Nearly two years after FTX’s spectacular collapse, its creditors are set to get their money back.
U.S. Bankruptcy Judge John Dorsey in Delaware approved the crypto firm’s bankruptcy plan Monday, putting an end to a saga that tied up billions of dollars in customer and investor funds and landed multiple former executives in prison for spans between two years – for sister-company CEO Caroline Ellison – and 25 – for founder Sam Bankman-Fried.
Two others, former technology chief Gary Wang and head of engineering Nishad Singh, await sentencing Oct. 30.
The bankruptcy plan allows former customers to recover roughly 119% of what had been in their accounts when FTX filed for Chapter 11 bankruptcy in November 2022. The oversize sum – between $14.7 billion and $16.5 billion altogether – is because crypto values prices have risen significantly since FTX’s bankruptcy. Bitcoin, the most prominent cryptocurrency, has more than tripled in value.
Creditors will receive their funds 60 days after the plan is declared effective.
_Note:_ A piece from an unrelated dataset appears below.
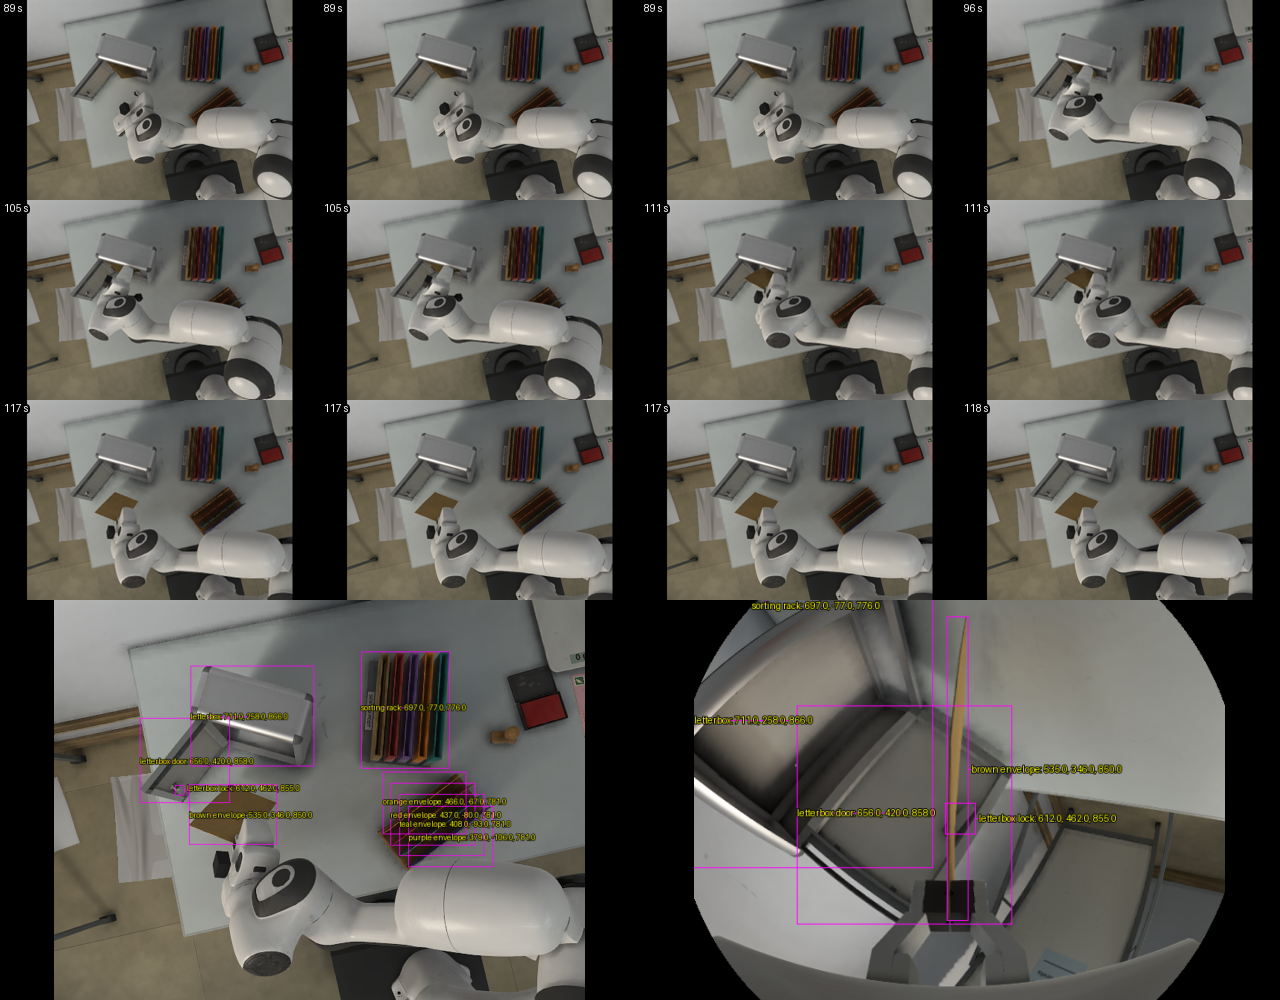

That date has yet to be set.
“Today's achievement is only possible because of the experience and tireless work of the team of professionals supporting this case, who have recovered billions of dollars by rebuilding FTX's books from the ground up and from there marshaling assets from around the globe,” FTX CEO and restructuring chief John J. Ray said in a prepared statement. “It also reflects the strong collaboration we have had with governments and agencies from around the world that share our goal of mitigating the wrongdoings of the FTX insiders.”
Ray, who also had a hand in the Enron bankruptcy case, called the FTX bankruptcy estate asset distribution “the largest and most complex” in history.
“The estate is working to finalize arrangements to make distributions to creditors across more than 200 jurisdictions around the world,” he said. “In preparation for this process, we are finalizing agreements to retain specialized agents to assist us in getting recoveries to customers around the world as safely and expeditiously as possible.”
FTX had an $8 billion hole in its balance sheet when it filed for bankruptcy, and Ray, early on, described what he found in FTX post-bankruptcy as “a complete failure of corporate controls.”
“It’s an extensive list, it really crosses the entire spectrum of the company,” Ray said in his December 2022 testimony to Congress. “From lack of lists of bank accounts, hundreds of bank accounts dispersed all over the world; lack of a complete list of employees and their functions by a group or name. Extensive use of independent contractors as opposed to employees. Lack of insurance that you normally would see in certain businesses, either inadequate insurance or complete gaps in insurance. For instance, the Alameda silo had no insurance whatsoever. The list goes on and on.”
FTX’s crimes, he said, weren’t sophisticated. They were “just plain old embezzlement.”
The approved bankruptcy plan allows FTX to repay customers ahead of the government. However, creditor attorney David Adler told Reuters that not all creditors are satisfied with the plan. The sharp increase in the value of cryptocurrencies like Bitcoin makes it hard for creditors to believe they’re getting all of their money back, he said.